During our four-hour hike down 4,000 unforgivingly steep stairs, I was struck by how different our surroundings were from where we had started. In Kagbeni and Muktinath, there was seldom a tree sprouting from the sterile, wind-scorched earth. Here, the land was bursting with life, from bountiful fruit trees, to lush rhododendron. Monkeys frolicked in the greenery and we found waterfalls at every corner. But melancholy was already setting in. Tomorrow was our last day.
After checking into our teahouse in Jili, a nondescript village of a half-dozen buildings, surrounded by terraced farms, we ordered our last teahouse meal: fresh tomato soup and Tibetan bread. A fellow traveler whipped out an Ipod loaded with David Gray, Van Morrison, and Cold Play (the first Western music I had heard in three weeks)adding to the mellow vibe.
Tired of playing cards, we tried to liven things up with a group game of charades. We laughed until our cheeks hurt.It would have been another perfect night, but for the sound of violent wretching that shook our plywood box of a room at 2 a.m.
After hours of it, I grew genuinely worried about our neighbor. I slipped my boots on and knocked on the room next door where the solo European guy was staying, offering him an anti-nausea suppository. Oops. Wrong room.
A feeble women's voice whispered, "yes. Please come in," from the next door over, and inside I found the two Dutch dentists we'd been hanging out with earlier.
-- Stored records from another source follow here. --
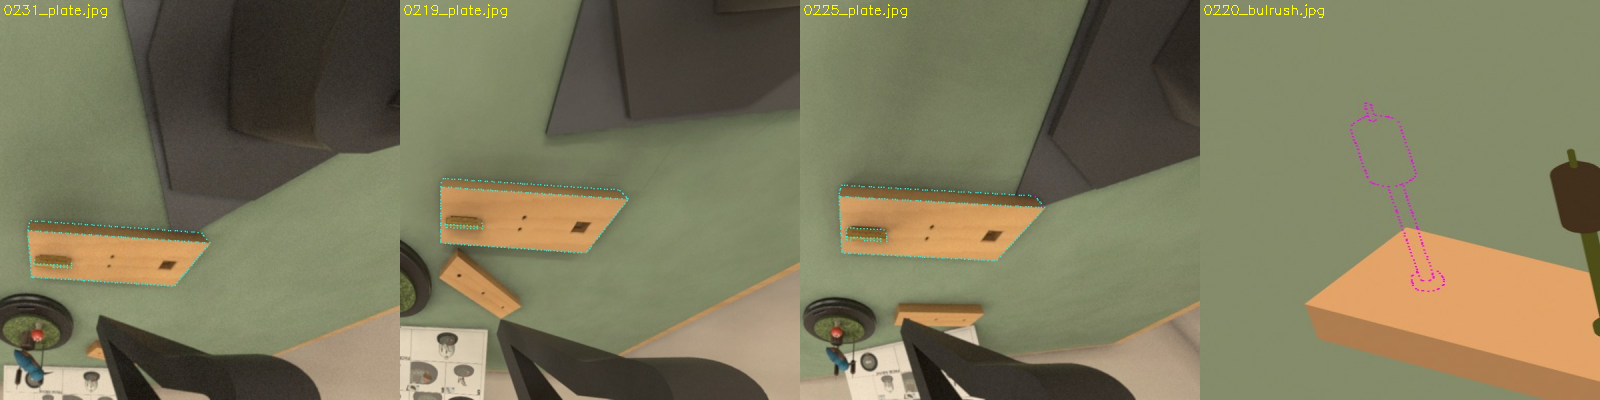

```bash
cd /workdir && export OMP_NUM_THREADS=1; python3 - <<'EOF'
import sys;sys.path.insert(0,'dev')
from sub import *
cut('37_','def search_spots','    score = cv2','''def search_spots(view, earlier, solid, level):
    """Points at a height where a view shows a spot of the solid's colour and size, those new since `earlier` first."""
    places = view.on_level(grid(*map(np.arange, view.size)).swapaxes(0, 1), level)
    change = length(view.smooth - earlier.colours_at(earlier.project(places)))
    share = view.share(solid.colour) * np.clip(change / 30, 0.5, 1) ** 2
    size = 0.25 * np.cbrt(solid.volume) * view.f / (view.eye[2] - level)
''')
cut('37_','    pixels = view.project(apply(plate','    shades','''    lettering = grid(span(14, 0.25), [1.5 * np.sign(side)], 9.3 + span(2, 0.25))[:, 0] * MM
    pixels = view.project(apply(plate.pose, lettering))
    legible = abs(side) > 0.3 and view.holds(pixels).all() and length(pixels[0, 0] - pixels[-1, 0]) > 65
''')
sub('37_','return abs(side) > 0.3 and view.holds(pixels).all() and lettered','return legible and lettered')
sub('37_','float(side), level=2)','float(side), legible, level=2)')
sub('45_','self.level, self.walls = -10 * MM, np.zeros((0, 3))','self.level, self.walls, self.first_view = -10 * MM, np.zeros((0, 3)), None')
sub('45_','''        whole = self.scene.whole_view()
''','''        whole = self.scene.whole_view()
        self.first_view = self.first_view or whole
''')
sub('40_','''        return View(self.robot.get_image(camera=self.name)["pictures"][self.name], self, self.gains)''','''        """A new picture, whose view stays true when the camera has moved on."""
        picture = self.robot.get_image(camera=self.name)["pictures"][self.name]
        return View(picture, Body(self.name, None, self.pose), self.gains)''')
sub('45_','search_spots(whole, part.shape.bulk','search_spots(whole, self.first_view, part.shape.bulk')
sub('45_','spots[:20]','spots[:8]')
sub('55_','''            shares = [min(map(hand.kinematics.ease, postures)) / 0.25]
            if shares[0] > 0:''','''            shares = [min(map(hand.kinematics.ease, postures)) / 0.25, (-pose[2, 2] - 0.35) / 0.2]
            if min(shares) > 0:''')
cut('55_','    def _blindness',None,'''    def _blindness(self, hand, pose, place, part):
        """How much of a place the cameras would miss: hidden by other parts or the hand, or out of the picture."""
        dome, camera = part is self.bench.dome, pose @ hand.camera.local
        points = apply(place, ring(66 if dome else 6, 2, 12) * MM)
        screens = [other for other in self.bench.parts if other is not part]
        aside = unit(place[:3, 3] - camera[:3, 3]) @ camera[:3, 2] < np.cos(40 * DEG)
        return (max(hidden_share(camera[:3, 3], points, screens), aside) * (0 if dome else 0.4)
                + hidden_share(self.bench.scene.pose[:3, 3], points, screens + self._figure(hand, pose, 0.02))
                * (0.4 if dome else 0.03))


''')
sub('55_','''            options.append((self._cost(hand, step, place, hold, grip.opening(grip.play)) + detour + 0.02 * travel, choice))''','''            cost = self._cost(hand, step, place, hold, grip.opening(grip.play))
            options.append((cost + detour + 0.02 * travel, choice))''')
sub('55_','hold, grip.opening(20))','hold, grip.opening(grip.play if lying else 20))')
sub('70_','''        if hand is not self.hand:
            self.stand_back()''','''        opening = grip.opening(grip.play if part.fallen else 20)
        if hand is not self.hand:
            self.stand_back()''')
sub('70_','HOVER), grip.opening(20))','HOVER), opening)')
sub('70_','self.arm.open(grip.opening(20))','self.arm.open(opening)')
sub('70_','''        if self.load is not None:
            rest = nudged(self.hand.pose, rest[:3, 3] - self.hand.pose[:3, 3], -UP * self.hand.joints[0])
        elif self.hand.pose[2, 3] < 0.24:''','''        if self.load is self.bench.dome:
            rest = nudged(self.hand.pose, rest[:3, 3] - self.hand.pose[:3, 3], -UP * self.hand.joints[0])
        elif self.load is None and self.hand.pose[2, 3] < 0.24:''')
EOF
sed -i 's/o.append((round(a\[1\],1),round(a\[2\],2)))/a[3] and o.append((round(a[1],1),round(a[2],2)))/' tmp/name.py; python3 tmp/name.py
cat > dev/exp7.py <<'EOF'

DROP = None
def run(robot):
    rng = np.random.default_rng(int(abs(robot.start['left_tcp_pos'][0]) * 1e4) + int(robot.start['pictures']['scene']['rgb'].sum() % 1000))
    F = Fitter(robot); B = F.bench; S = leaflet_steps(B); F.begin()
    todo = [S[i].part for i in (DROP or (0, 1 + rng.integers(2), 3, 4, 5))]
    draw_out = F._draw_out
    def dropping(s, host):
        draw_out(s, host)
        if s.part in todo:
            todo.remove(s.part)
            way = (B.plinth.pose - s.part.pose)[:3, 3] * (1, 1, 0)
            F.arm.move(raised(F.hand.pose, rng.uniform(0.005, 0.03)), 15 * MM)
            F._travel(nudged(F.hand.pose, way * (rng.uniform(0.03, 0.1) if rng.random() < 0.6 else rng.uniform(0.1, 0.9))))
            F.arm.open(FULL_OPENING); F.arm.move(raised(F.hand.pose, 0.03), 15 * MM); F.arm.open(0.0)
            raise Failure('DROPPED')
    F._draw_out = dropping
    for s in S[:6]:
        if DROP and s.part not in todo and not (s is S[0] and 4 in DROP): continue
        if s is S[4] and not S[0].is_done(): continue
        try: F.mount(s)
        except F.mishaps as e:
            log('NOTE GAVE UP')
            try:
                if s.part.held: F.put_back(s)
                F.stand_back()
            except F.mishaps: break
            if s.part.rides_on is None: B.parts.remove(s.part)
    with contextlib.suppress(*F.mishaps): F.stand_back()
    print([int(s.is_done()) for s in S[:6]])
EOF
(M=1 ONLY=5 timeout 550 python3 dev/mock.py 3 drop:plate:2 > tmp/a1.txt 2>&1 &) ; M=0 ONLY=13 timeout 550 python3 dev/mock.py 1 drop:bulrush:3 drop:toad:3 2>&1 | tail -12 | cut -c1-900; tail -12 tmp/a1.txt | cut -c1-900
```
They'd spent a week volunteering at a dental camp in southern Nepal, looking forward to their four-day trek as a just reward. It was over.
The next day, dehydrated and weak from food poisoning, they'd head down to recover in a hotel in Pokhara. Knock on wood, I told myself. I've gone this whole trip without getting sick.
I spoke too soon.

Jockeying for position on Poon Hill


Trekking Day 7: Ghorepani to Poon Hill to Jili

My wake-up knock from Renuka came at 4 a.m., just four hours after my restless mind and body had finally succumbed to a fragile sleep. After days of retiring in silent, near-vacant teahouses, we had collided with civilization full-force in Ghorepani, and our close proximity to the community toilet drove that reality home all night.
At first, Renuka was hesitant. "The weather is not good," she told me, as I slipped on my long underwear and strapped my headlamp to my head, saying goodbye to a slumbering Kim. Renuka took me outside and pointed to the starless horizon. "I'm not sure we'll be able to see anything," she said. But I could see stars overhead, and after coming all the way to Nepal, I wasn't going to bag out on a trip to the summit of Poon Hill. "Remember: I'm lucky. It'll clear," I told her.
At 10,531 feet, about an hour's climb from Ghorepani, the famous hilltop offers panoramic views of 26,794-foot Dhaulagiri I, as well as Himalayan monsters Tukuche, Nilgiri, Annapurna South, Annapurna I, and Glacier Dome - on a clear day. It's billed as a "defining moment" in Lonely Planet. Apparently, I wasn't the only one who read that line. Ten minutes into our pre-dawn ascent, we found ourselves in a single-file line of agonizingly slow, out-of-shape Germans, gasping for breath as their headlamps bobbed in the darkness like fireflies. Upon arrival at Poon Hill, I was shocked to spot another 200 or so tourists jockeying for position to take the perfect sunrise photo. At first, I was deflated, visions of sublime solitude crumbling. But my disappointment was fleeting. I bought a cup of hot tea for myself and Renuka, put my camera away, closed my eyes, and soaked in the sounds of a half-dozen different languages marveling at the scene unfolding. The clouds were lifting, exposing icy hilltops tinted with crimson.
I may not have been alone, but I got my defining moment afterall.

Friday, November 20, 2009

Stairs and more stairs



Day six: Tatopani to Ghorepani

Imagine roughly 4,000 giant stone stairs leading relentlessly upward through rhododendron and magnolia forests, interspersed with friendly village towns of cobblestone pathways lined with thatch and mud huts. This is the path from Tatopani to Ghorepani. If this were at higher altitude, it would be an absolute killer. But mercilessly, the climb ends at 6,560 feet, roughly 1,000 feet lower than my home in Estes Park, Colorado. Nonetheless, with all our side trips and excursions we'd already walked a good 75 miles thus far on the trip, and this day felt brutal.
My tiny Nepalese porter, Danu, saved me from my borderline delirium twice along the way: Once, she stopped me from eating a corn-like fruit called monkey-corn that I plucked from a plant alongside the trail: Turns out it's poisonous. She also pulled me from a prickly thatch of stinging nettles that I was poised to use as a lavatory.
A team of wayward mules ran us off the trail more than once, the lead mule mysteriously aiming straight toward Kim each time they passed.
We finally arrived at the chilly, fog-shrouded town of Ghorepani at dusk, and checked into a "room" at the Sunshine Lodge that was no more than a plywood box with two blanketless beds. The dining hall, however, was glorious, with a roaring fire to dry our wet clothes over and chilled Australian Chardonnay awaiting. The place was a bustling convergence point of the many available treks in the area, so roughly a dozen female porters and guides from Three Sisters Trekking were there. They took their shoes off and danced to vintage Michael Jackson, coaxing me to the floor to join them in a groove to Billie Jean, despite wobbly trail-weary calves.
It was one of the most memorable nights of the trip.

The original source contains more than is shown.